Another question is how frequently deliveries will need to be made to points of care. This will depend on the refrigeration capacity of health care organizations and hospitals, staffing resources, the locations the vaccines will be given and many other factors, including the shelf life of the vaccine itself.
Finally, there is the simple problem of how to expand shipping and storage capacity.
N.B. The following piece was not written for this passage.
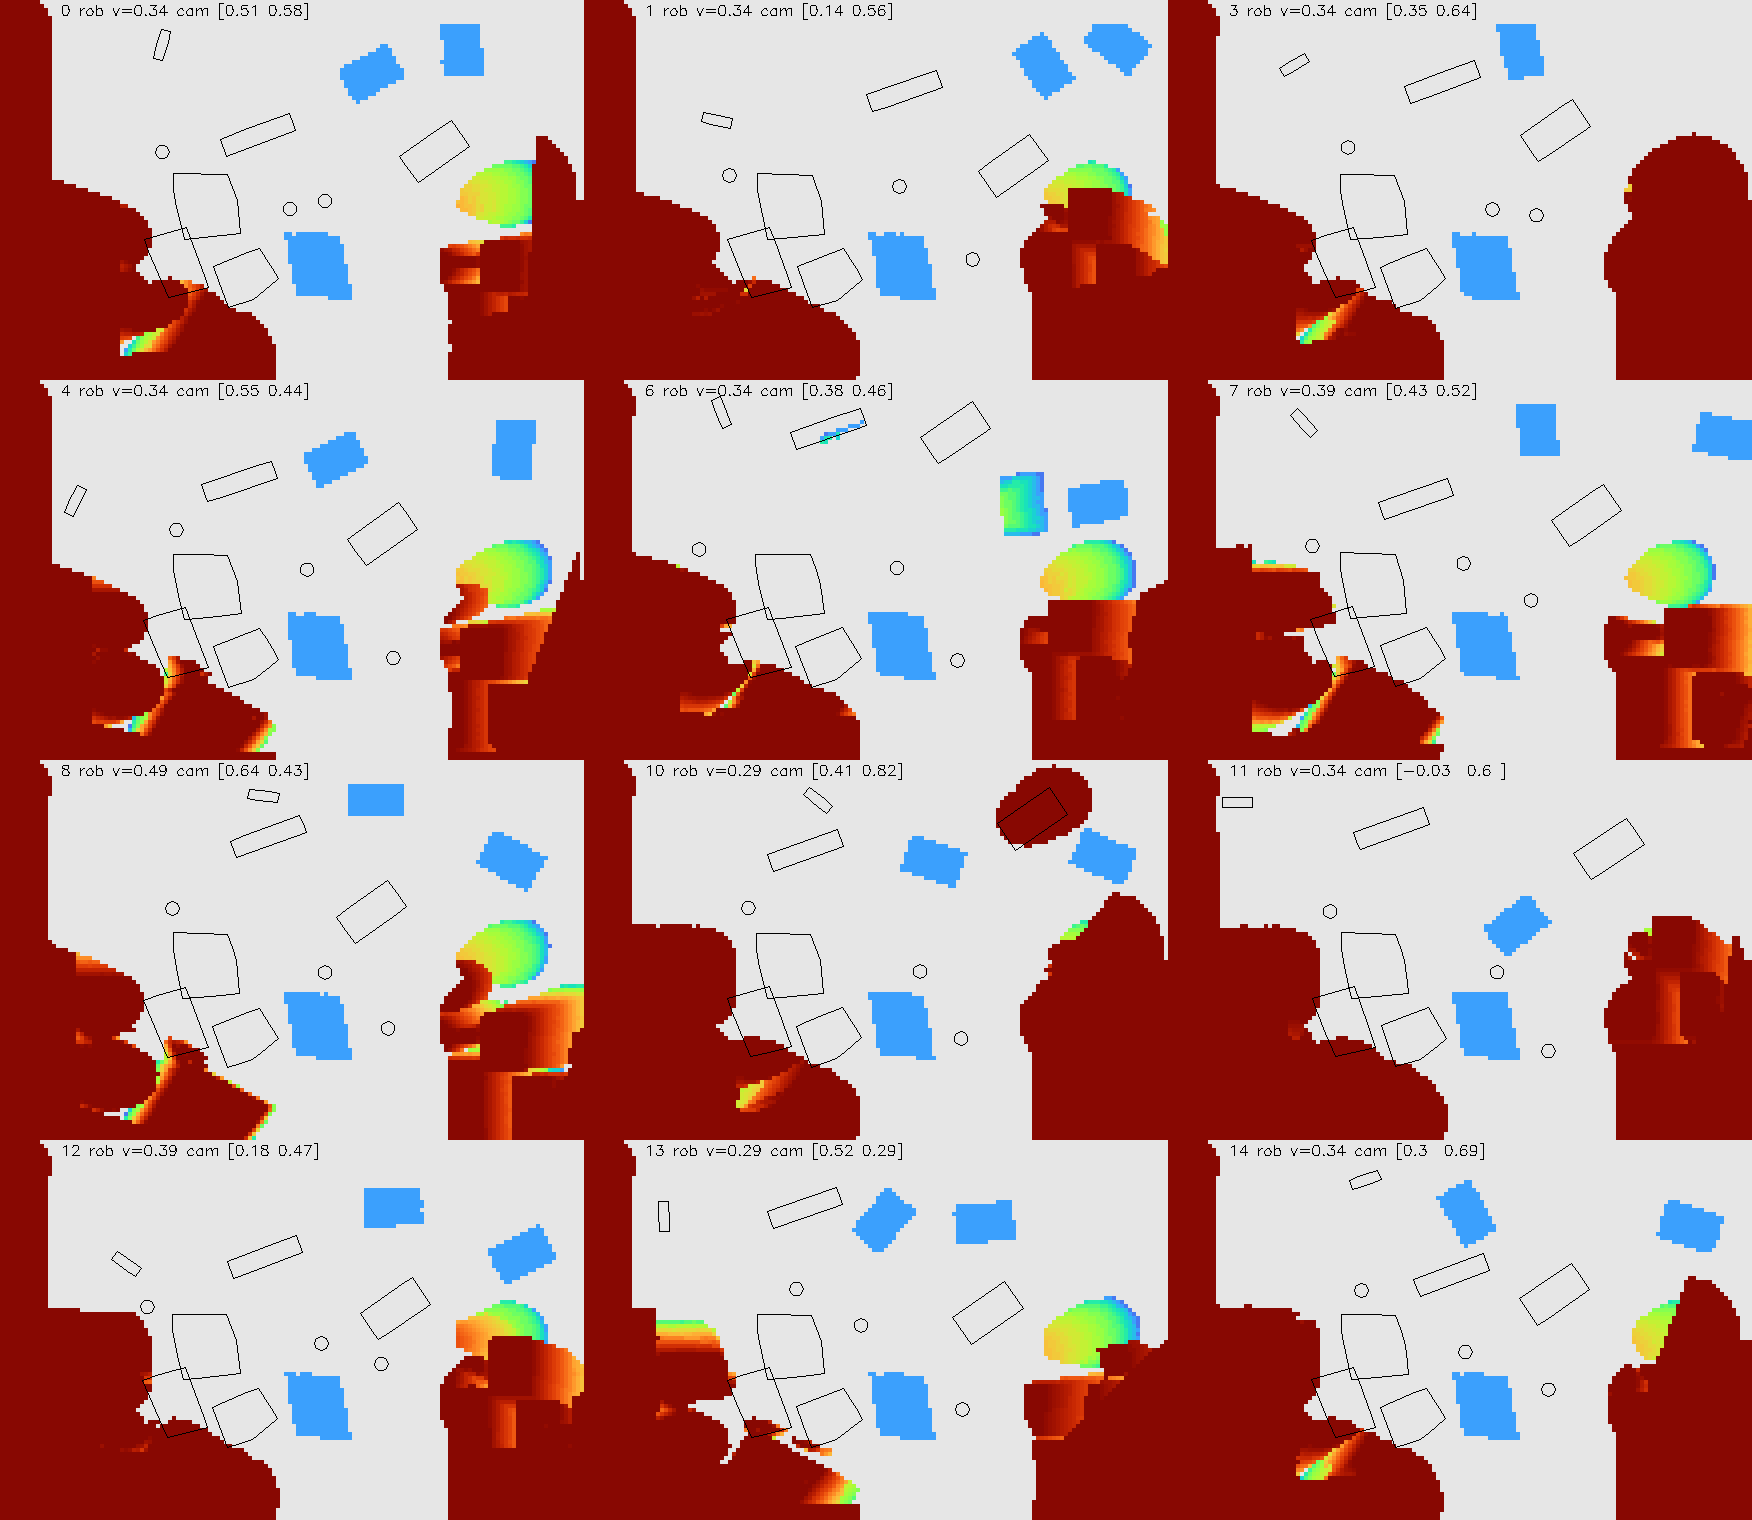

Typical restaurant freezers have a range of 5 degrees Fahrenheit to minus 10 degrees Fahrenheit and simply can’t reach the temperatures required by something like the Pfizer vaccine. Specialized equipment is needed.
Several major logistics companies, including UPS and DHL, are already investing in new storage facilities for cold chain management. UPS is adding freezer farms of 600 freezers capable of reaching minus 80 degrees Celsius near UPS air hubs in Louisville, Kentucky, and the Netherlands. Each location will be able to hold 48,000 vials of vaccine and could easily store either the Pfizer vaccine or the Moderna vaccine at the necessary low temperatures.
Installing freezers capable of the low temperatures needed by the Pfizer vaccine isn’t possible in many places, so it is essential that processes be put into place to make sure those areas can receive a steady supply of the vaccine.
Airports and logistics companies are currently evaluating whetherf they can meet this need. The results remain to be seen.
These are just a few of the major problems and potential solutions, but there are dozens of interesting scenarios that could arise.
For example, if the U.S. government gets involved in distribution, there is a possibility that the military would transport vaccines. Constant electricity becomes essential as well. In regions where fire risk is leading to blackouts or in developing nations where the grid is not as reliable, thousands of vaccines could be lost if the power goes out. It is also expected that only certain airports certified for handling pharmaceuticals will be able to accept such valuable, perishable cargo, so bottlenecks may occur there. And finally, it’s possible that with the airline companies reeling from the pandemic, there might not be enough active planes to meet the demand for shipping these vaccines.
Every vaccine produced could save a life and bring the world closer to a return to normalcy, but getting the vaccines to where they need to be is not going to be easy. Preparing and fortifying the cold chain for vaccine distribution will ensure that vaccines are not wasted and will help the world get through this pandemic sooner.